On the other hand, I get frustrated with the lack of deductive power of relational databases. The two leading open source DBMSs don't even have support for standard SQL recursive queries, let alone any relational programming language (and no, pl/sql doesn't count, as it's imperative).

It is possible to tightly bind your prolog predicates to tables in a relational db then do some clever query optimisation and gain some benefits of both systems (useful for when part of your database is too big for main memory, and can be outsourced to a RDBMS). I have some code based on Draxler's work to do this. This hybrid solution still isn't ideal.

However, despite the apparent similarities between the two kinds of systems, there are big differences regarding things like ensuring termination of queries. Even so, the theorietic gap isn't that large, and it would be nice if there were more practical systems that extended either technology in the direction of the other. Some of the important research on deductive dbs in the 90s seems to be slowly making it's way into SQL-based technology.

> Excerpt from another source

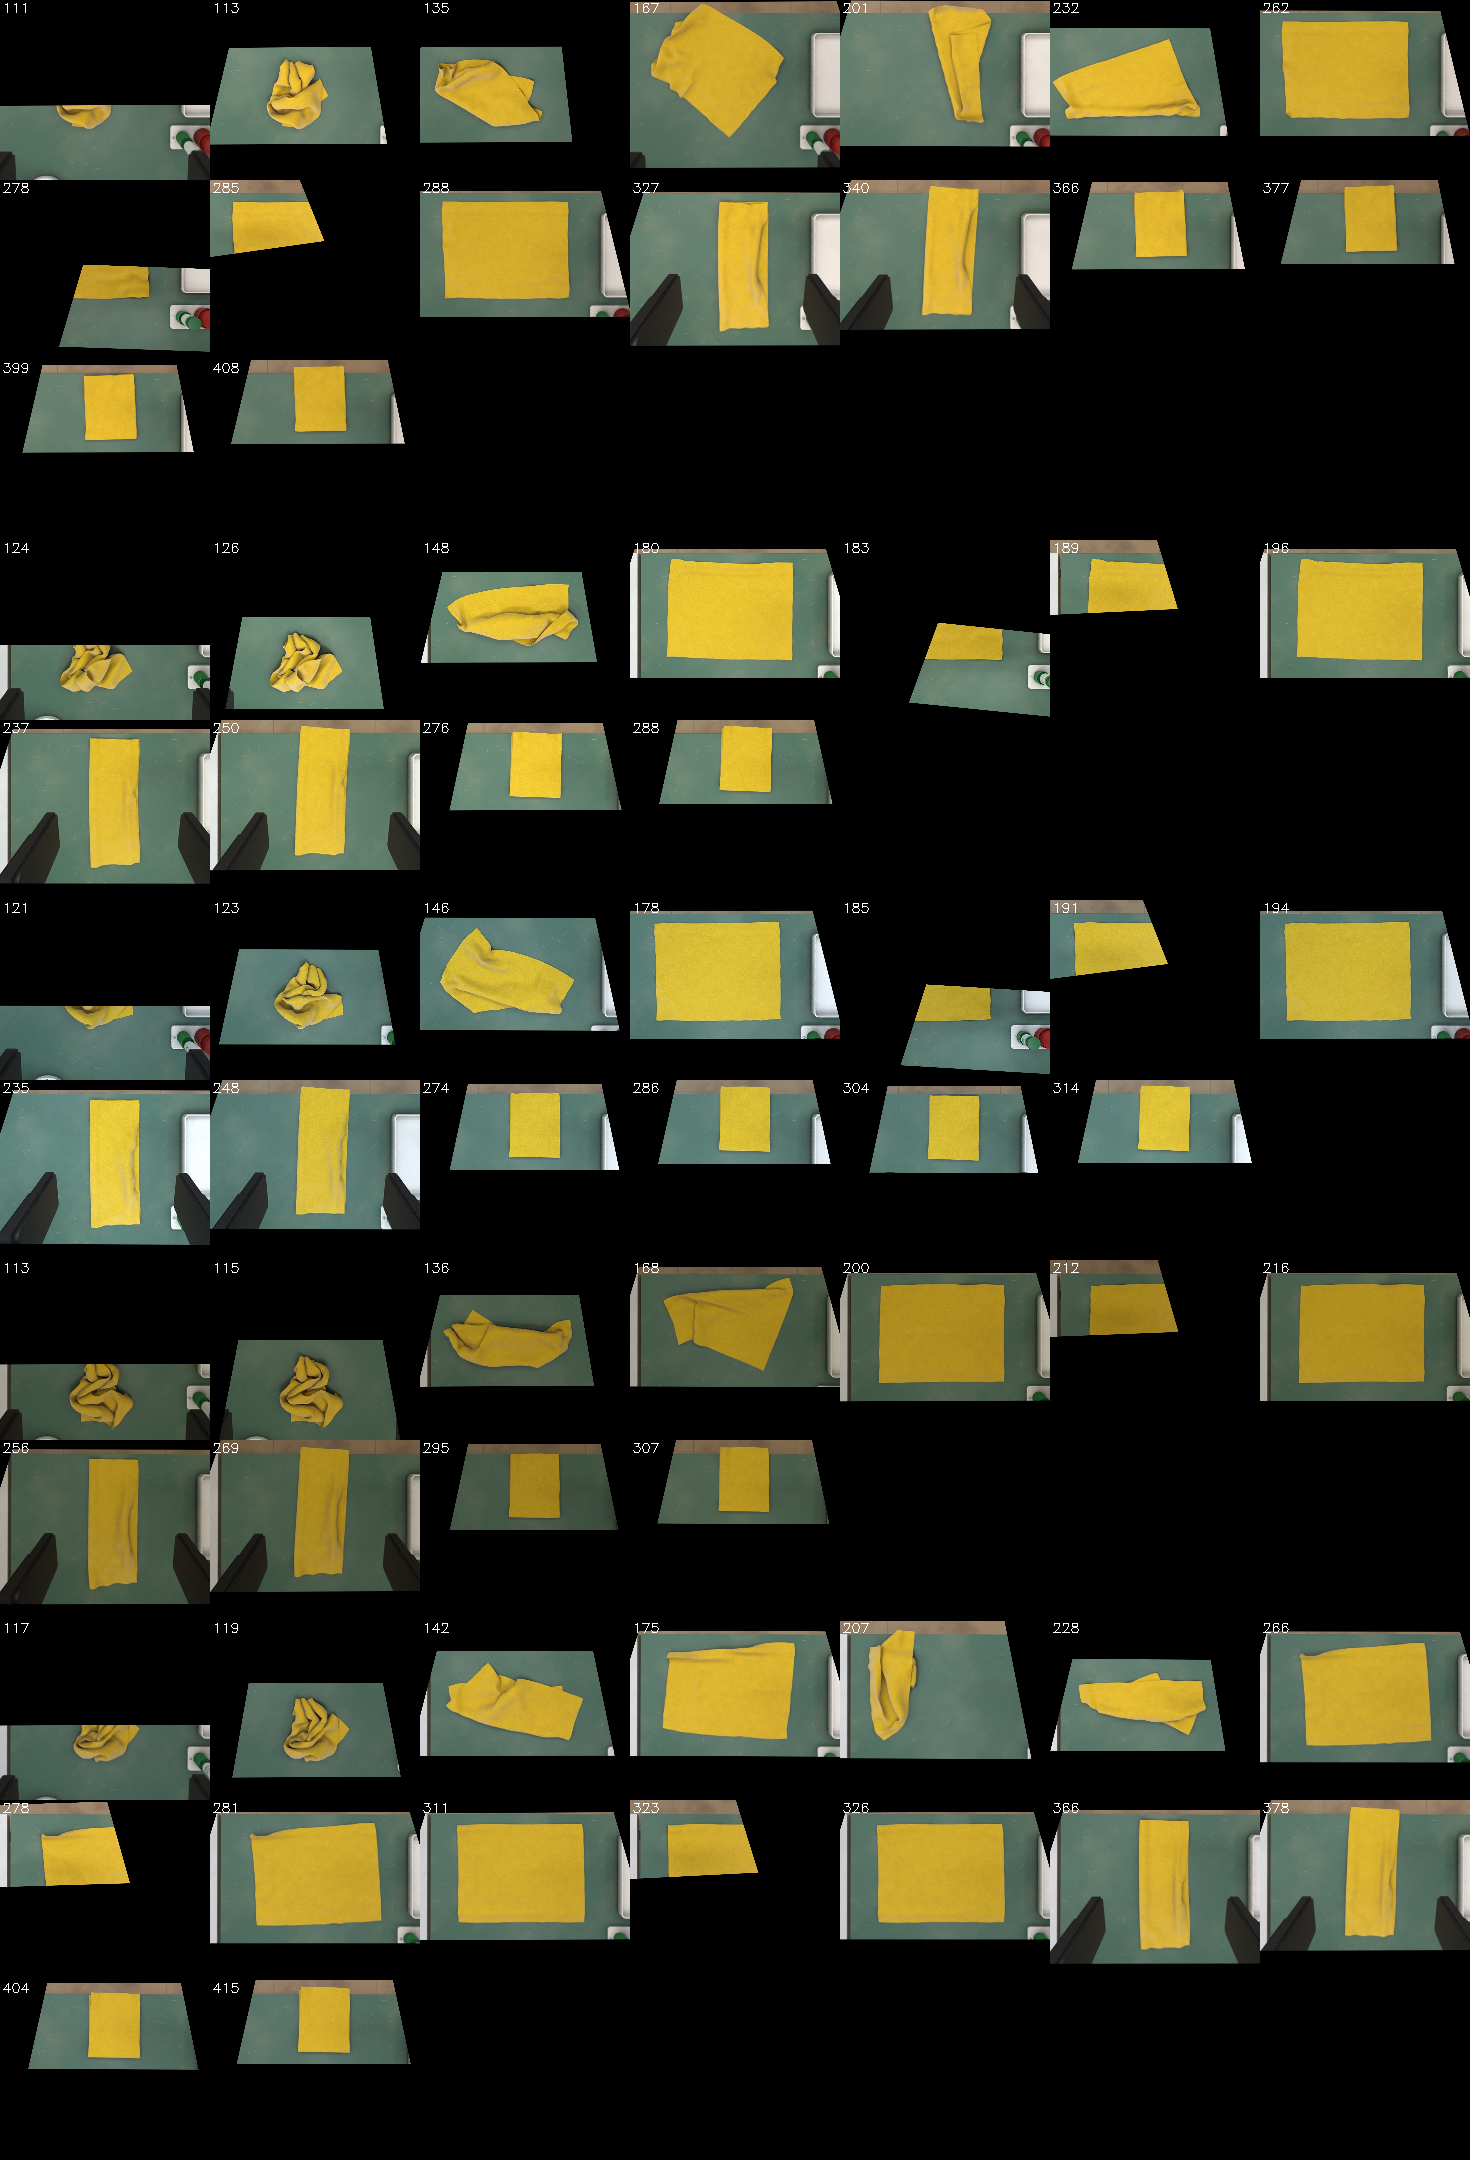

The current interest in semantic web databases may help kickstart this but I haven't been too impressed by existing systems.

Business Rules

I wouldn't say that the techniques aren't popular, but they're not so well known. Since releasing ObjectiveCLIPS which is a framework that adds business rules/constraints to CoreData applications on Mac OS X, I've had one serious adopter that actually shipped shrinkwrap that I know of and they had a huge reduction in code and complexity. Lots of folks have downloaded it, but I'm afraid they just aren't "getting it".

There are some resources at the Business Rules Community website that you might look into. People are doing it, but not really talking about it as much as one might hope.